Im vorliegenden Fall hat das Finanzamt die Berufung vom 29. März 2012 gegen den Einkommensteuerbescheid 2009 mit Bescheid vom 16. April 2012 als nicht fristgerecht zurückgewiesen. Dieser Zurückweisungsbescheid wurde am 19. April 2012 beim zuständigen Postamt hinterlegt und würde die Frist zur Einbringung einer Berufung am 19. Mai 2012 enden. Da der 19. Mai 2012 ein Samstag war, endete die Frist zur Einbringung einer Berufung gegen den Zurückweisungsbescheid am 21. Mai 2012. Laut vorgelegten Finanzamtsunterlagen ist jedoch ersichtlich, dass gegen den Zurückweisungsbescheid kein Rechtsmittel eingebracht wurde. Der Zurückweisungsbescheid vom 16. April 2012 erwuchs in Rechtskraft und ist damit das Rechtsmittelverfahren betreffend die Einkommensteuer für das Jahr 2009 abgeschlossen. Der eingebrachte Vorlageantrag geht somit ins Leere und ist als unzulässig zurückzuweisen.

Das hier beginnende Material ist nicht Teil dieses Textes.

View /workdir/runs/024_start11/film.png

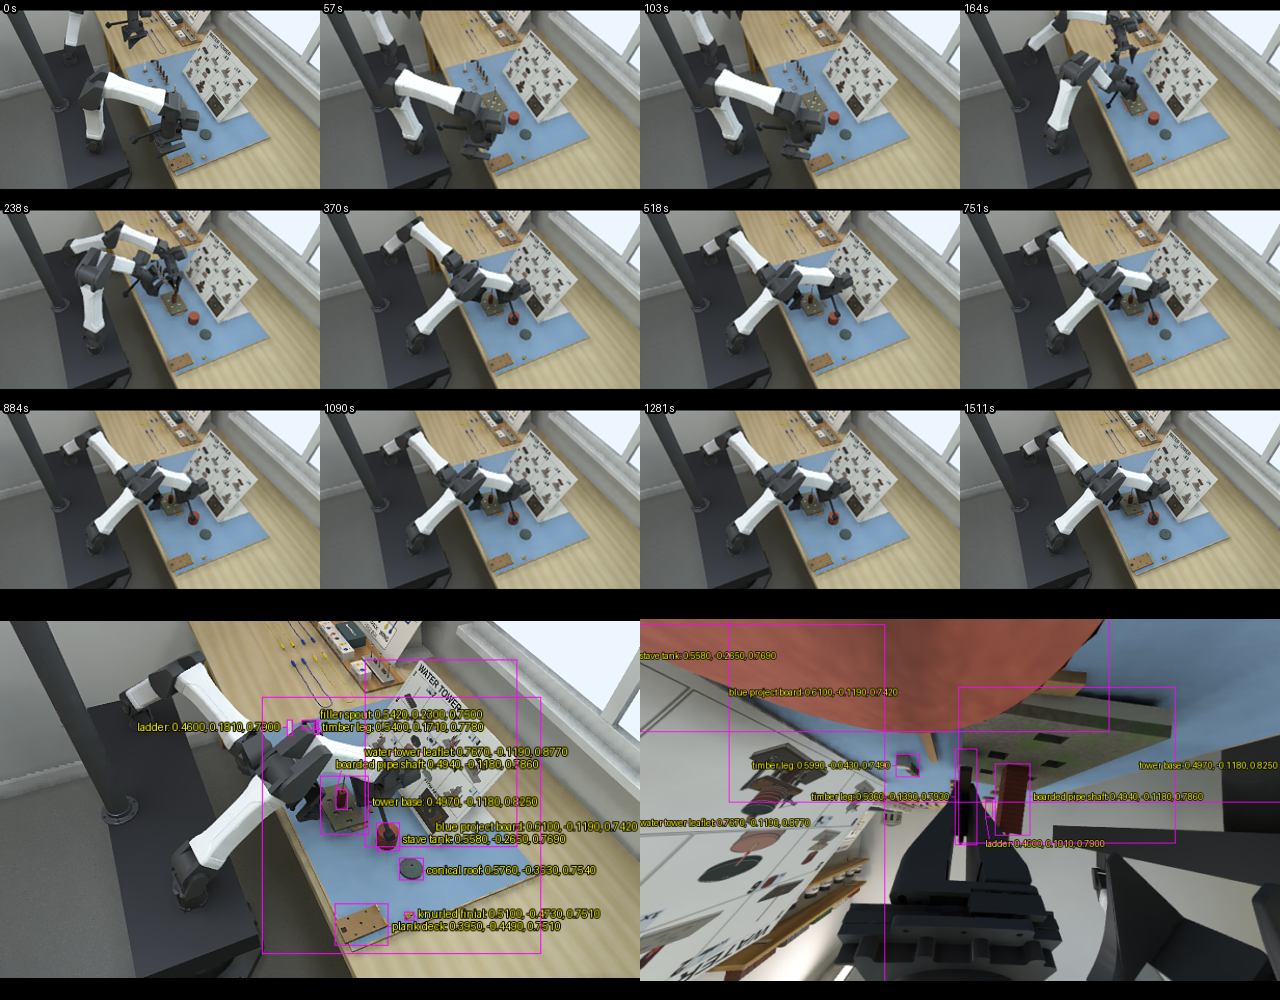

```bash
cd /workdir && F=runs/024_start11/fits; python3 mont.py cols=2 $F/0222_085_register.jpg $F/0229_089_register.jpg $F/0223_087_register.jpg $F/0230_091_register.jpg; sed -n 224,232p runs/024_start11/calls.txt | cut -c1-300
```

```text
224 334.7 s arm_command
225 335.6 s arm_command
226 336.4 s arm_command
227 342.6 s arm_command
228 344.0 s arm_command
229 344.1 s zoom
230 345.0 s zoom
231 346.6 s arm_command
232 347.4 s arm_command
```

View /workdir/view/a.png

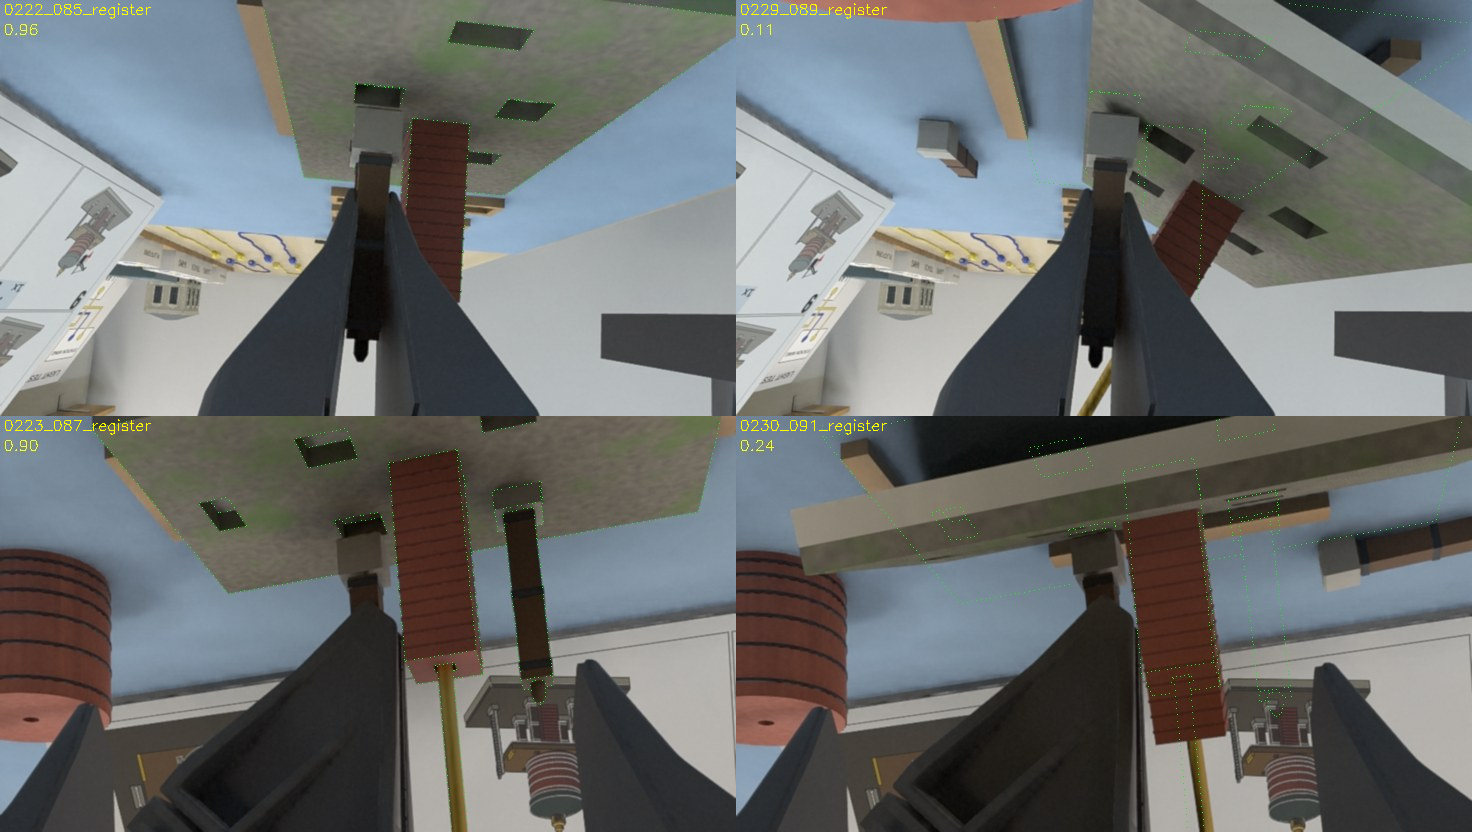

Wenn der Bw. im Vorlageantrag vom 25. Juni 2012 ausführt, er habe gegen den Einkommensteuerbescheid 2009 fristgerecht Berufung erhoben, ist darauf hinzuweisen, dass dies aus den vorgelegten Akten eben nicht zu entnehmen ist, denn die Berufung vom 29. März 2012 wurde mit Bescheid vom 16. April 2012 als nicht fristgerecht eingebracht zurückgewiesen.

Im Übrigen ist zu bemerken, dass ein Vorlageantrag unabdingbar eine Berufungsvorentscheidung voraussetzt (vgl. etwa VwGH vom 8. Februar 2007, Zl. 2006/15/0373). Würde der Vorlageantrag als Berufung gegen den Zurückweisungsbescheid qualifiziert werden, dann wäre dieses Rechtsmittel ebenso zurückzuweisen, da es erst am 25. Juni 2012 und somit verspätet eingebracht worden wäre.

Es war somit spruchgemäß zu entscheiden.